Cuando llegué al borde del claro, el límite entre la luz del fuego y las sombras del bosque, Tristan se quitó la máscara y la dejó caer en el suelo para tomarme entre sus brazos.

Tristan no me dejó ir, pasó un brazo por detrás de mis rodillas y el otro por mi espalda, levantándome del suelo con una facilidad que me arrancó un suspiro de sorpresa.

-Cierra los ojos.- dijo en mi oído y obedecí.

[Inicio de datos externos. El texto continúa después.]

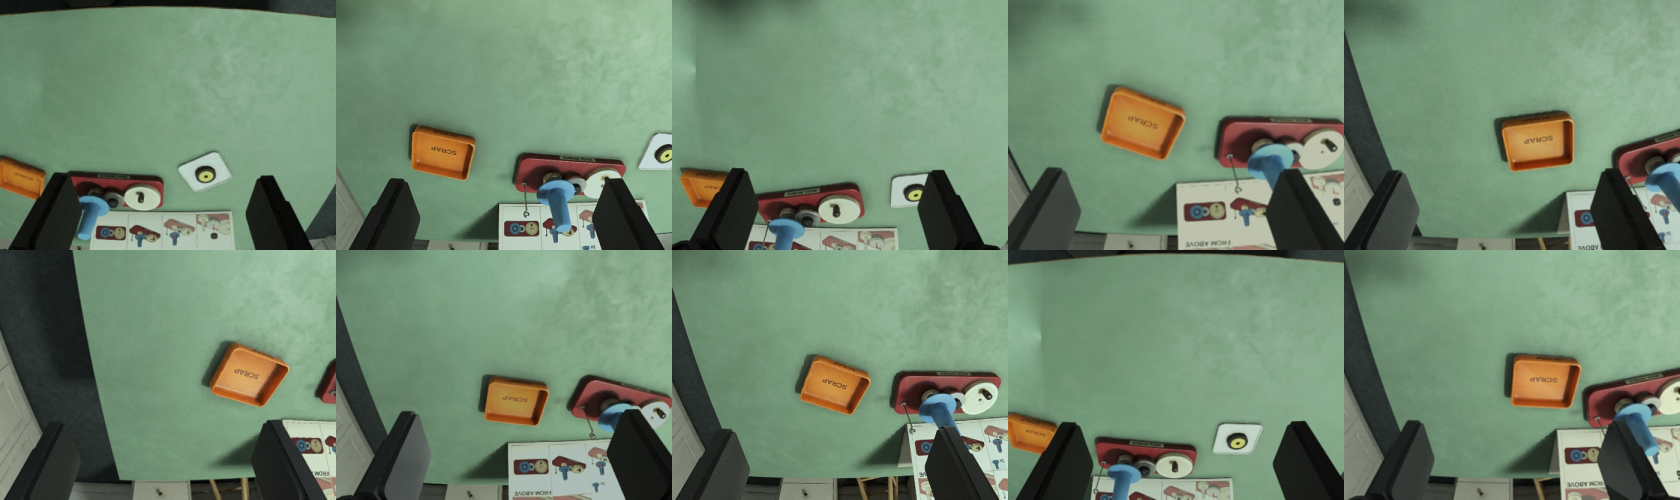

El bosque volvió a moverse a nuestro alrededor. Sentí el balanceo firme de sus pasos, escuchaba voces lejanas de amantes ocultos entre la vegetación, el latido constante de su pecho bajo mi mejilla. No corría, pero avanzaba con una seguridad silenciosa, esquivando raíces y troncos como si conociera aquel camino desde antes de que existiera. Poco a poco, los sonidos de las personas cesaron y para envolvernos con el sonido de la naturaleza nocturna.

Abrí los ojos cuando se detuvo frente a una pared de roca cubierta de enredaderas en la ladera de una pequeña montaña. Una grieta estrecha, casi invisible entre las sombras. Tristan se inclinó ligeramente y atravesó la abertura conmigo aún entre sus brazos.